Why formulation matters for emodepside treatment in dogs
Emodepside formulation may matter more than many clinicians assumed when using the drug off-label for difficult canine hookworm cases. A recent AJVR study found that giving the FDA-approved feline topical emodepside/praziquantel product orally to dogs at 1 mg/kg produced markedly higher emodepside absorption than the European canine modified-release tablet at the same dose, meaning the two formulations were not bioequivalent. In AVMA’s Veterinary Vertex discussion of the paper, the authors said the oral feline product produced about a 3-fold higher peak concentration and roughly 2.4- to 2.8-fold greater total systemic exposure than the canine tablet. The same study also found that topical administration of the feline product produced plasma concentrations 36- to 122-fold lower than oral dosing, suggesting topical use is unlikely to achieve the exposures clinicians may be seeking for multidrug-resistant hookworms. (pubmed.ncbi.nlm.nih.gov)

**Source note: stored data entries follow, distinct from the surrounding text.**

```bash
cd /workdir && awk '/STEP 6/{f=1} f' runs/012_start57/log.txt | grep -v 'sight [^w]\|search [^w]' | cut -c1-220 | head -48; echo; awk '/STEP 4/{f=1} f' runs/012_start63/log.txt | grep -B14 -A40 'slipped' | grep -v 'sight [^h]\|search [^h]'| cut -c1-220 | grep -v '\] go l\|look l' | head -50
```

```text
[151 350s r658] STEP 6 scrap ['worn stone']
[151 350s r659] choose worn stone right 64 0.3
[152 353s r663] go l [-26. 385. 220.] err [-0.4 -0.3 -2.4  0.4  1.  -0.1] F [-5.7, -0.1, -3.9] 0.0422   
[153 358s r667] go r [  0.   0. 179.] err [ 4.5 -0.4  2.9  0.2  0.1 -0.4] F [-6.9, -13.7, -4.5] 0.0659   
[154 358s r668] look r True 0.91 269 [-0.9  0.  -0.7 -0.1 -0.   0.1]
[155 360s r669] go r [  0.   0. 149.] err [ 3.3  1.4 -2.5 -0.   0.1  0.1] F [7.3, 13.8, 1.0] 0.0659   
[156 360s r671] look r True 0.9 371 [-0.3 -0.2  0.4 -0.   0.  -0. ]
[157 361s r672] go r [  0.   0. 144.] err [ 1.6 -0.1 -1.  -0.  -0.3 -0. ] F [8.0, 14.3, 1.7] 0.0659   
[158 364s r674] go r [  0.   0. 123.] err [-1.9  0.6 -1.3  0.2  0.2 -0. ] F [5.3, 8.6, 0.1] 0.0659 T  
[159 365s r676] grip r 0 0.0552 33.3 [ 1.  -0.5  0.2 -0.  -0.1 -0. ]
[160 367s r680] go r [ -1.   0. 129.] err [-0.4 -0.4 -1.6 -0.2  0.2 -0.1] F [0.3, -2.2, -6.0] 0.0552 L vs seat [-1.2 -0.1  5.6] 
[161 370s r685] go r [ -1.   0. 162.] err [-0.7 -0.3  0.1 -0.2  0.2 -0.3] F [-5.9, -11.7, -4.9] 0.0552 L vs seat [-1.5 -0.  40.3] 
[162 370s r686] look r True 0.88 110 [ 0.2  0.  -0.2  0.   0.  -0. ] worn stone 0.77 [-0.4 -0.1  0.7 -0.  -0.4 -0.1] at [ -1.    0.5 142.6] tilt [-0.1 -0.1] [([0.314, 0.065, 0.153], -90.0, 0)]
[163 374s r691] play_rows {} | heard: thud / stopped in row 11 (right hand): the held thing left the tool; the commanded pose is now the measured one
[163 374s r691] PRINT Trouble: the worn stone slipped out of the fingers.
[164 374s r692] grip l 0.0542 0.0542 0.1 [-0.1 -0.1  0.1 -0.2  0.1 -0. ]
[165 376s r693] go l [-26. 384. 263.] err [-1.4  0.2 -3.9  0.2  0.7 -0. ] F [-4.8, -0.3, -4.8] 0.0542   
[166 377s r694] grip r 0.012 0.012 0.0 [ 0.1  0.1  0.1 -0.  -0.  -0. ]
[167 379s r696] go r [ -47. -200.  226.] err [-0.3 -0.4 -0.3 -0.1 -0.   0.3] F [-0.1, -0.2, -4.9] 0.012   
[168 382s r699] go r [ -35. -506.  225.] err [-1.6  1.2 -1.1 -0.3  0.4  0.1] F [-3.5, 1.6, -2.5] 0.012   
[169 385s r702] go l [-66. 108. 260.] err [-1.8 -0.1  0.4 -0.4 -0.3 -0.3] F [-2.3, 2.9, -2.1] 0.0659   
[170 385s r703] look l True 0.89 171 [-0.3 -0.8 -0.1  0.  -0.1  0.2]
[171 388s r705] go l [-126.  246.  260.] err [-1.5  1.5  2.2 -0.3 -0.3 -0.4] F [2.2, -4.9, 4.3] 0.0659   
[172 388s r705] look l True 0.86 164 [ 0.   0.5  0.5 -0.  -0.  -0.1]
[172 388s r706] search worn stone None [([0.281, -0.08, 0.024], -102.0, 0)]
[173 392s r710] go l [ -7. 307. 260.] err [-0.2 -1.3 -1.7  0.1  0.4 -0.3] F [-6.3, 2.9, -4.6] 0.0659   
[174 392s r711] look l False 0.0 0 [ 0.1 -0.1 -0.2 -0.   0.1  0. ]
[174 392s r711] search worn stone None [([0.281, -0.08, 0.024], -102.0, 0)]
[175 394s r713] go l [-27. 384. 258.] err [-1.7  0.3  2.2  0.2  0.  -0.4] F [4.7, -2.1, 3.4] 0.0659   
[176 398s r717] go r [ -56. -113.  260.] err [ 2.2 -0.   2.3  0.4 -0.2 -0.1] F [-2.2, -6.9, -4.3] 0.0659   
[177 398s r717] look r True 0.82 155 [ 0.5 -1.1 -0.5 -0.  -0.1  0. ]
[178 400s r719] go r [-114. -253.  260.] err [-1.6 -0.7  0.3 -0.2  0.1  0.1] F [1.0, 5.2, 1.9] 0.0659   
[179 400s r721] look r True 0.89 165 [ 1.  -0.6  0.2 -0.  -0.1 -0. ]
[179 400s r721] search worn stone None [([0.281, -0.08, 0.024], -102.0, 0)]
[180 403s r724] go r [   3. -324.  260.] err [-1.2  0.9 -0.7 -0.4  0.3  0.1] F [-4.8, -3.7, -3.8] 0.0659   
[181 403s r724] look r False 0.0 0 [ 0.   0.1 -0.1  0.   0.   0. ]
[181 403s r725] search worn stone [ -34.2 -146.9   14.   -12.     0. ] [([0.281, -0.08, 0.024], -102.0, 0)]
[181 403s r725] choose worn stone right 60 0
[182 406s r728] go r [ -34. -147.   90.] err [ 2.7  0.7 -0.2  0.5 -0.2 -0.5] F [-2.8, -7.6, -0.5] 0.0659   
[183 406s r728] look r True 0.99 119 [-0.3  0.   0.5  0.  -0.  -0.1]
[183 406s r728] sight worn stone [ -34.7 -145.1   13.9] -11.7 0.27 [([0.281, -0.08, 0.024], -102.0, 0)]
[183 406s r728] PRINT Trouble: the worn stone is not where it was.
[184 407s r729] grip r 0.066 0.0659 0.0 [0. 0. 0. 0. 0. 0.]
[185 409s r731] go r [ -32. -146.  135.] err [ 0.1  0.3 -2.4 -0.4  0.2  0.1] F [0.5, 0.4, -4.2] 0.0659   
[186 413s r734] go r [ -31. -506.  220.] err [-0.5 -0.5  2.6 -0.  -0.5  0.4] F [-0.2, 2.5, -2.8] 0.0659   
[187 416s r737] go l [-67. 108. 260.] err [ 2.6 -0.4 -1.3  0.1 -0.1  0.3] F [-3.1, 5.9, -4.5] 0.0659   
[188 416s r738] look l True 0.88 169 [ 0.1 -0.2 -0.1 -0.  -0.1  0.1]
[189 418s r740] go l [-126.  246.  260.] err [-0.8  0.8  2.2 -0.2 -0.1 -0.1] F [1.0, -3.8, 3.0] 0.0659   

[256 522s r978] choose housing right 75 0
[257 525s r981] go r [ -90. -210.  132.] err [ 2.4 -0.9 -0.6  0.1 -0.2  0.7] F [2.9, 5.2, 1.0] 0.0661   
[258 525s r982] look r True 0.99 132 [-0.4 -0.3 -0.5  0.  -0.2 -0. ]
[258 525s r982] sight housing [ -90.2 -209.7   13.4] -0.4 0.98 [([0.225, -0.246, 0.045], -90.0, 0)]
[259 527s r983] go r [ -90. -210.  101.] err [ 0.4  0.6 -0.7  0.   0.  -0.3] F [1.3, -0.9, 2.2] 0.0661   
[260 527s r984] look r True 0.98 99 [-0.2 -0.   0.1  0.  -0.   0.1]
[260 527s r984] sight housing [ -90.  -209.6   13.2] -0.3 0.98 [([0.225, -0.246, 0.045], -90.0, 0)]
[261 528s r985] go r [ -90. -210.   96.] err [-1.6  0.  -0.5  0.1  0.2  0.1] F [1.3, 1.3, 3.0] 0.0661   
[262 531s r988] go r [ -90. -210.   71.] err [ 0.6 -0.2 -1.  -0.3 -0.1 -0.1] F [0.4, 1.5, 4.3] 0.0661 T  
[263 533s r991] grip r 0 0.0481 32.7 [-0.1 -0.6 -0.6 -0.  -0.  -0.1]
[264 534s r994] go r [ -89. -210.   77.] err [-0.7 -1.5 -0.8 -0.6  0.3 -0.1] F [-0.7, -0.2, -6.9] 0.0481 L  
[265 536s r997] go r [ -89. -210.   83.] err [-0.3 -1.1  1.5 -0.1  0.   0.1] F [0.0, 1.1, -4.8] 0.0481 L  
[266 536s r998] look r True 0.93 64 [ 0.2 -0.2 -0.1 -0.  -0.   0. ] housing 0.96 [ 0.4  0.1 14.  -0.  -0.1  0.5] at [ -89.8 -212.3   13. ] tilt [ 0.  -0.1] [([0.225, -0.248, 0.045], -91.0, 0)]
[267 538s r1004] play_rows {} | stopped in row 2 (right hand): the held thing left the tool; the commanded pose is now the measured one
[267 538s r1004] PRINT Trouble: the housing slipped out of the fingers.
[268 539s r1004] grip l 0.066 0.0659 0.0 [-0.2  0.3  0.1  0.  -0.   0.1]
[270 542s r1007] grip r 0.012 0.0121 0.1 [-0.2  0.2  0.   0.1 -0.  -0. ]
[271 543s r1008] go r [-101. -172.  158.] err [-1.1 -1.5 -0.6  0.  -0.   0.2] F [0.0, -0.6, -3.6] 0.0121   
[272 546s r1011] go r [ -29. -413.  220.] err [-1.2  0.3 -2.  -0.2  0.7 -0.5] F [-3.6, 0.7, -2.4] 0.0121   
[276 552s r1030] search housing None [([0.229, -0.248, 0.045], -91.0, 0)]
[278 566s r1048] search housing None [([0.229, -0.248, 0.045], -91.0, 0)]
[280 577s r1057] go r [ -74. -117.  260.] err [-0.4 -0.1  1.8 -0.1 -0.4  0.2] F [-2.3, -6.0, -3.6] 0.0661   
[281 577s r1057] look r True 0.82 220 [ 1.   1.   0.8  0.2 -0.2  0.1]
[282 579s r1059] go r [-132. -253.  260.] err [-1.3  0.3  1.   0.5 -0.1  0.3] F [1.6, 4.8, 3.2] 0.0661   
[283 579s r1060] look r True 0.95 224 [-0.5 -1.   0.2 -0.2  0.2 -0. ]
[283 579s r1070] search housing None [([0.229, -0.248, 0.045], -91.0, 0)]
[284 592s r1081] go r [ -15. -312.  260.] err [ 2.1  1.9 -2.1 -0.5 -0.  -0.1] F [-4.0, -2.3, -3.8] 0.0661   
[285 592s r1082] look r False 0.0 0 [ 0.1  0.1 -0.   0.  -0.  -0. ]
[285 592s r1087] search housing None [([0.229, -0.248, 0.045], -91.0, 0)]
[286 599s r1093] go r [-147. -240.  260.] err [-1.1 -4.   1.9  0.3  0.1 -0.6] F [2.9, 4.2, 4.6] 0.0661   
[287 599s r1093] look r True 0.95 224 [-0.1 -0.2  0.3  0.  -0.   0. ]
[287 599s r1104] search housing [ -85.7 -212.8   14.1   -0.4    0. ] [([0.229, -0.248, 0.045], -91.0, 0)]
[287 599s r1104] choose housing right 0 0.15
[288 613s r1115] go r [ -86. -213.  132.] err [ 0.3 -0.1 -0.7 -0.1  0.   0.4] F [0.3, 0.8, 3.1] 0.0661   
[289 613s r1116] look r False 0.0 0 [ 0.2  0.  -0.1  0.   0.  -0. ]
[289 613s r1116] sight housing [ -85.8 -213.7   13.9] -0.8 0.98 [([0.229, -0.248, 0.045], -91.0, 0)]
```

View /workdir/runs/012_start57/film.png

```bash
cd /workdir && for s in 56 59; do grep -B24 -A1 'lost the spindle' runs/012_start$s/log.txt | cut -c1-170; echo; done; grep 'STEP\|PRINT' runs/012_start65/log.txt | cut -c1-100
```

Why it matters: For veterinary professionals, this is a practical reminder that formulation is part of the drug, not just the delivery route. In the US, emodepside is not approved for dogs, but it has drawn attention because prior work and clinical guidance have pointed to emodepside as a potential last-line option for suspected multidrug-resistant Ancylostoma caninum infections when standard combinations fail. Earlier reports described strong efficacy for emodepside/praziquantel against resistant hookworm isolates, and a Clinician’s Brief expert article noted successful fecal egg count reduction in client-owned dogs treated extra-label. But the new pharmacokinetic data raise the stakes around dose precision and safety, especially because matching the same mg/kg dose across products did not produce comparable exposure. That matters even more because emodepside belongs to the octadepsipeptide class, with a mechanism distinct from the major anthelmintic classes already facing resistance, and published reviews and case reports have flagged neurologic risk in dogs with MDR1 susceptibility. (pubmed.ncbi.nlm.nih.gov)
What to watch: Expect closer discussion around extra-label protocols, breed-related risk screening, and whether any canine-specific emodepside formulation or guidance emerges in the US. (pubmed.ncbi.nlm.nih.gov)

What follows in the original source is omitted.